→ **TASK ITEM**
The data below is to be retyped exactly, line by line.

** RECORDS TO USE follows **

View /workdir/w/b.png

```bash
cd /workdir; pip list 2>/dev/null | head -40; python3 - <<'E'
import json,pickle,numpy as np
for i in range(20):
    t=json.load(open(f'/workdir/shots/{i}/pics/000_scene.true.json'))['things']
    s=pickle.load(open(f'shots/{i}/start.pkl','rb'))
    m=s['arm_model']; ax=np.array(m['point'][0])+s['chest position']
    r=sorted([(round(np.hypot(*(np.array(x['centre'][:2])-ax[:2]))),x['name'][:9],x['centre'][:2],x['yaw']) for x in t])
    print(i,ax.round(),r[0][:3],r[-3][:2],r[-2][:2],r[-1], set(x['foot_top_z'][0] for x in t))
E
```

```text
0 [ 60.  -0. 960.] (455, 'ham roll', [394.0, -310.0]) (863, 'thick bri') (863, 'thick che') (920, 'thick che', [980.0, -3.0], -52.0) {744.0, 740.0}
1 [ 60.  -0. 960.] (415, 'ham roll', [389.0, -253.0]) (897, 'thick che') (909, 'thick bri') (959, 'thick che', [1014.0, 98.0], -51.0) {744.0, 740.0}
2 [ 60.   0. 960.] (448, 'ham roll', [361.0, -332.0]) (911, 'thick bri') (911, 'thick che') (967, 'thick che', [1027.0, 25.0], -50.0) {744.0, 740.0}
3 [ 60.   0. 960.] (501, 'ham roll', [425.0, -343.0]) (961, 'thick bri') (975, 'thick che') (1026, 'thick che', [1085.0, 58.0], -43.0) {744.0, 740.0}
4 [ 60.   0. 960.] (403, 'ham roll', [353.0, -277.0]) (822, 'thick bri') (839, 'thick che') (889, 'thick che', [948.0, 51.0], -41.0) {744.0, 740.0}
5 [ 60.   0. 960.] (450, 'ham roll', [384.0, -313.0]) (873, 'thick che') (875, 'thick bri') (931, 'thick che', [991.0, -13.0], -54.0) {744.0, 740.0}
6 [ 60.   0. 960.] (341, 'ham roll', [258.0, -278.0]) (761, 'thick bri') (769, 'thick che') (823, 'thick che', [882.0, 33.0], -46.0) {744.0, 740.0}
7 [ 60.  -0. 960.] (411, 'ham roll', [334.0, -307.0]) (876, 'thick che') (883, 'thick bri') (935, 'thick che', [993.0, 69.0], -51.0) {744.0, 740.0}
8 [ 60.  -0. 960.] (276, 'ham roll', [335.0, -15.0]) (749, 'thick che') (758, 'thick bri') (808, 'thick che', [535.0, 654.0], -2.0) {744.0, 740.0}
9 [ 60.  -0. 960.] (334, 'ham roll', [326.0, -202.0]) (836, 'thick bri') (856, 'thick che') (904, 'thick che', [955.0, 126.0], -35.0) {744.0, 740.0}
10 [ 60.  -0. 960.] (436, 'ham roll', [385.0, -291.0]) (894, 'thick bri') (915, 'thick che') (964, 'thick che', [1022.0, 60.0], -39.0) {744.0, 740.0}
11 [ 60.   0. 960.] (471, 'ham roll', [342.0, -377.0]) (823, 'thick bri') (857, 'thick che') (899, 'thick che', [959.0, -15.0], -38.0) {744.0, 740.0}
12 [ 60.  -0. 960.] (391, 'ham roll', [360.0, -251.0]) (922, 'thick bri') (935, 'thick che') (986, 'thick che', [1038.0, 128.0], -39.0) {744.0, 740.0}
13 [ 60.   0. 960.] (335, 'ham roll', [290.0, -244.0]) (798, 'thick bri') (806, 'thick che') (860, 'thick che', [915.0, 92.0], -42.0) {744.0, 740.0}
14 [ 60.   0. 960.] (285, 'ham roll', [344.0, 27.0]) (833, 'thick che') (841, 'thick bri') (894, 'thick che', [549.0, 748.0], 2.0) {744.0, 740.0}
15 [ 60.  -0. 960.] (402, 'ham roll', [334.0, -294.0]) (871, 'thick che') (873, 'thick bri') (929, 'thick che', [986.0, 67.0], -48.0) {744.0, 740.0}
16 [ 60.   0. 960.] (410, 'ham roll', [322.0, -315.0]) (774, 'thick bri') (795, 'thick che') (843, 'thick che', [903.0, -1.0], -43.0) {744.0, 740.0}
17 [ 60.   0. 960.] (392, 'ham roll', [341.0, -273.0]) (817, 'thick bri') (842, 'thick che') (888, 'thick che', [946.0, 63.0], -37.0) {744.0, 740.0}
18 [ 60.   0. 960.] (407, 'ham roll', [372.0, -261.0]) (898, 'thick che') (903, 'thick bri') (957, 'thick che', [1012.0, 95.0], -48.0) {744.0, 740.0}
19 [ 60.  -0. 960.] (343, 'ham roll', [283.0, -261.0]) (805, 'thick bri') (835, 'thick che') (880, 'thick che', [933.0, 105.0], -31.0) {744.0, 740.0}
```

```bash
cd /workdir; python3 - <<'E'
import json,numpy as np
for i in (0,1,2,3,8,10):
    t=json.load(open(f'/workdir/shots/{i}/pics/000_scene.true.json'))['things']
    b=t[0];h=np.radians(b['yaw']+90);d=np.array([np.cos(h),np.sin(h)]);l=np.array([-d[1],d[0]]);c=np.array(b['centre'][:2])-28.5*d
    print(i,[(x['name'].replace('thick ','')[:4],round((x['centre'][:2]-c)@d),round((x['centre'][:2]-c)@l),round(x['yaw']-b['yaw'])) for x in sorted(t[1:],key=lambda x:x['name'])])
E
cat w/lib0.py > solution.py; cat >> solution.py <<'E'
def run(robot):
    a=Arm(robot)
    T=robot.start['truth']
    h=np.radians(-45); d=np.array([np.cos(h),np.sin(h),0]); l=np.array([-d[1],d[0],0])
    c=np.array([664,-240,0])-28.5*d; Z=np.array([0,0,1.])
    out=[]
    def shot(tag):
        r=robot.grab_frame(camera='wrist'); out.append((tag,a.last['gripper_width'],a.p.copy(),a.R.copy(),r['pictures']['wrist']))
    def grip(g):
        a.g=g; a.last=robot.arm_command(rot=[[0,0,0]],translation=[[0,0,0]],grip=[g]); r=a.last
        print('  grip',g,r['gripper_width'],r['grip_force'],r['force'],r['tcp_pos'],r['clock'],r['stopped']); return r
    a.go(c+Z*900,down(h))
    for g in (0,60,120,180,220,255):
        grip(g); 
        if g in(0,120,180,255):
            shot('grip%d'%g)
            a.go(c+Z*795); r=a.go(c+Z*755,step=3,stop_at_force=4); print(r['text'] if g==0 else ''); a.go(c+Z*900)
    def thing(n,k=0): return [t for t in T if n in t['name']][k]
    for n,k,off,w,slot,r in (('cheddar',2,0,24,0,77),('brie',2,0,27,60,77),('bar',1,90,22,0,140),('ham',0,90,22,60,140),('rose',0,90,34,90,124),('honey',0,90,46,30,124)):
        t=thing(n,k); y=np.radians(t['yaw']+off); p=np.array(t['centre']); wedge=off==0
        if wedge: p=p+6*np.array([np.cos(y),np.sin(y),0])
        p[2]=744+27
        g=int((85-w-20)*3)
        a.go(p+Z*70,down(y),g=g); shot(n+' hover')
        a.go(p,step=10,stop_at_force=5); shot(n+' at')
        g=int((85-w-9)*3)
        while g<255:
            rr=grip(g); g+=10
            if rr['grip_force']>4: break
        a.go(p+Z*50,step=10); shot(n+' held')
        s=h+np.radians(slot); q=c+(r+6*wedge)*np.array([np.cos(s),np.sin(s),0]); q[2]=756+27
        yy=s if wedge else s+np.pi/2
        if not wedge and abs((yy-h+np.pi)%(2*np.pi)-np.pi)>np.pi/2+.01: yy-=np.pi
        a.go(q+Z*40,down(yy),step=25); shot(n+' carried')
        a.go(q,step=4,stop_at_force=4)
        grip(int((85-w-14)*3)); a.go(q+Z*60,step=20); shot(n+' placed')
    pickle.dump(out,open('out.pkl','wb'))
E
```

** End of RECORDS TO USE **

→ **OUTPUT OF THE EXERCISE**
View /workdir/w/b.png

```bash
cd /workdir; pip list 2>/dev/null | head -40; python3 - <<'E'
import json,pickle,numpy as np
for i in range(20):
    t=json.load(open(f'/workdir/shots/{i}/pics/000_scene.true.json'))['things']
    s=pickle.load(open(f'shots/{i}/start.pkl','rb'))
    m=s['arm_model']; ax=np.array(m['point'][0])+s['chest position']
    r=sorted([(round(np.hypot(*(np.array(x['centre'][:2])-ax[:2]))),x['name'][:9],x['centre'][:2],x['yaw']) for x in t])
    print(i,ax.round(),r[0][:3],r[-3][:2],r[-2][:2],r[-1], set(x['foot_top_z'][0] for x in t))
E
```

```text
0 [ 60.  -0. 960.] (455, 'ham roll', [394.0, -310.0]) (863, 'thick bri') (863, 'thick che') (920, 'thick che', [980.0, -3.0], -52.0) {744.0, 740.0}
1 [ 60.  -0. 960.] (415, 'ham roll', [389.0, -253.0]) (897, 'thick che') (909, 'thick bri') (959, 'thick che', [1014.0, 98.0], -51.0) {744.0, 740.0}
2 [ 60.   0. 960.] (448, 'ham roll', [361.0, -332.0]) (911, 'thick bri') (911, 'thick che') (967, 'thick che', [1027.0, 25.0], -50.0) {744.0, 740.0}
3 [ 60.   0. 960.] (501, 'ham roll', [425.0, -343.0]) (961, 'thick bri') (975, 'thick che') (1026, 'thick che', [1085.0, 58.0], -43.0) {744.0, 740.0}
4 [ 60.   0. 960.] (403, 'ham roll', [353.0, -277.0]) (822, 'thick bri') (839, 'thick che') (889, 'thick che', [948.0, 51.0], -41.0) {744.0, 740.0}
5 [ 60.   0. 960.] (450, 'ham roll', [384.0, -313.0]) (873, 'thick che') (875, 'thick bri') (931, 'thick che', [991.0, -13.0], -54.0) {744.0, 740.0}
6 [ 60.   0. 960.] (341, 'ham roll', [258.0, -278.0]) (761, 'thick bri') (769, 'thick che') (823, 'thick che', [882.0, 33.0], -46.0) {744.0, 740.0}
7 [ 60.  -0. 960.] (411, 'ham roll', [334.0, -307.0]) (876, 'thick che') (883, 'thick bri') (935, 'thick che', [993.0, 69.0], -51.0) {744.0, 740.0}
8 [ 60.  -0. 960.] (276, 'ham roll', [335.0, -15.0]) (749, 'thick che') (758, 'thick bri') (808, 'thick che', [535.0, 654.0], -2.0) {744.0, 740.0}
9 [ 60.  -0. 960.] (334, 'ham roll', [326.0, -202.0]) (836, 'thick bri') (856, 'thick che') (904, 'thick che', [955.0, 126.0], -35.0) {744.0, 740.0}
10 [ 60.  -0. 960.] (436, 'ham roll', [385.0, -291.0]) (894, 'thick bri') (915, 'thick che') (964, 'thick che', [1022.0, 60.0], -39.0) {744.0, 740.0}
11 [ 60.   0. 960.] (471, 'ham roll', [342.0, -377.0]) (823, 'thick bri') (857, 'thick che') (899, 'thick che', [959.0, -15.0], -38.0) {744.0, 740.0}
12 [ 60.  -0. 960.] (391, 'ham roll', [360.0, -251.0]) (922, 'thick bri') (935, 'thick che') (986, 'thick che', [1038.0, 128.0], -39.0) {744.0, 740.0}
13 [ 60.   0. 960.] (335, 'ham roll', [290.0, -244.0]) (798, 'thick bri') (806, 'thick che') (860, 'thick che', [915.0, 92.0], -42.0) {744.0, 740.0}
14 [ 60.   0. 960.] (285, 'ham roll', [344.0, 27.0]) (833, 'thick che') (841, 'thick bri') (894, 'thick che', [549.0, 748.0], 2.0) {744.0, 740.0}
15 [ 60.  -0. 960.] (402, 'ham roll', [334.0, -294.0]) (871, 'thick che') (873, 'thick bri') (929, 'thick che', [986.0, 67.0], -48.0) {744.0, 740.0}
16 [ 60.   0. 960.] (410, 'ham roll', [322.0, -315.0]) (774, 'thick bri') (795, 'thick che') (843, 'thick che', [903.0, -1.0], -43.0) {744.0, 740.0}
17 [ 60.   0. 960.] (392, 'ham roll', [341.0, -273.0]) (817, 'thick bri') (842, 'thick che') (888, 'thick che', [946.0, 63.0], -37.0) {744.0, 740.0}
18 [ 60.   0. 960.] (407, 'ham roll', [372.0, -261.0]) (898, 'thick che') (903, 'thick bri') (957, 'thick che', [1012.0, 95.0], -48.0) {744.0, 740.0}
19 [ 60.  -0. 960.] (343, 'ham roll', [283.0, -261.0]) (805, 'thick bri') (835, 'thick che') (880, 'thick che', [933.0, 105.0], -31.0) {744.0, 740.0}
```

```bash
cd /workdir; python3 - <<'E'
import json,numpy as np
for i in (0,1,2,3,8,10):
    t=json.load(open(f'/workdir/shots/{i}/pics/000_scene.true.json'))['things']
    b=t[0];h=np.radians(b['yaw']+90);d=np.array([np.cos(h),np.sin(h)]);l=np.array([-d[1],d[0]]);c=np.array(b['centre'][:2])-28.5*d
    print(i,[(x['name'].replace('thick ','')[:4],round((x['centre'][:2]-c)@d),round((x['centre'][:2]-c)@l),round(x['yaw']-b['yaw'])) for x in sorted(t[1:],key=lambda x:x['name'])])
E
cat w/lib0.py > solution.py; cat >> solution.py <<'E'
def run(robot):
    a=Arm(robot)
    T=robot.start['truth']
    h=np.radians(-45); d=np.array([np.cos(h),np.sin(h),0]); l=np.array([-d[1],d[0],0])
    c=np.array([664,-240,0])-28.5*d; Z=np.array([0,0,1.])
    out=[]
    def shot(tag):
        r=robot.grab_frame(camera='wrist'); out.append((tag,a.last['gripper_width'],a.p.copy(),a.R.copy(),r['pictures']['wrist']))
    def grip(g):
        a.g=g; a.last=robot.arm_command(rot=[[0,0,0]],translation=[[0,0,0]],grip=[g]); r=a.last
        print('  grip',g,r['gripper_width'],r['grip_force'],r['force'],r['tcp_pos'],r['clock'],r['stopped']); return r
    a.go(c+Z*900,down(h))
    for g in (0,60,120,180,220,255):
        grip(g); 
        if g in(0,120,180,255):
            shot('grip%d'%g)
            a.go(c+Z*795); r=a.go(c+Z*755,step=3,stop_at_force=4); print(r['text'] if g==0 else ''); a.go(c+Z*900)
    def thing(n,k=0): return [t for t in T if n in t['name']][k]
    for n,k,off,w,slot,r in (('cheddar',2,0,24,0,77),('brie',2,0,27,60,77),('bar',1,90,22,0,140),('ham',0,90,22,60,140),('rose',0,90,34,90,124),('honey',0,90,46,30,124)):
        t=thing(n,k); y=np.radians(t['yaw']+off); p=np.array(t['centre']); wedge=off==0
        if wedge: p=p+6*np.array([np.cos(y),np.sin(y),0])
        p[2]=744+27
        g=int((85-w-20)*3)
        a.go(p+Z*70,down(y),g=g); shot(n+' hover')
        a.go(p,step=10,stop_at_force=5); shot(n+' at')
        g=int((85-w-9)*3)
        while g<255:
            rr=grip(g); g+=10
            if rr['grip_force']>4: break
        a.go(p+Z*50,step=10); shot(n+' held')
        s=h+np.radians(slot); q=c+(r+6*wedge)*np.array([np.cos(s),np.sin(s),0]); q[2]=756+27
        yy=s if wedge else s+np.pi/2
        if not wedge and abs((yy-h+np.pi)%(2*np.pi)-np.pi)>np.pi/2+.01: yy-=np.pi
        a.go(q+Z*40,down(yy),step=25); shot(n+' carried')
        a.go(q,step=4,stop_at_force=4)
        grip(int((85-w-14)*3)); a.go(q+Z*60,step=20); shot(n+' placed')
    pickle.dump(out,open('out.pkl','wb'))
E
```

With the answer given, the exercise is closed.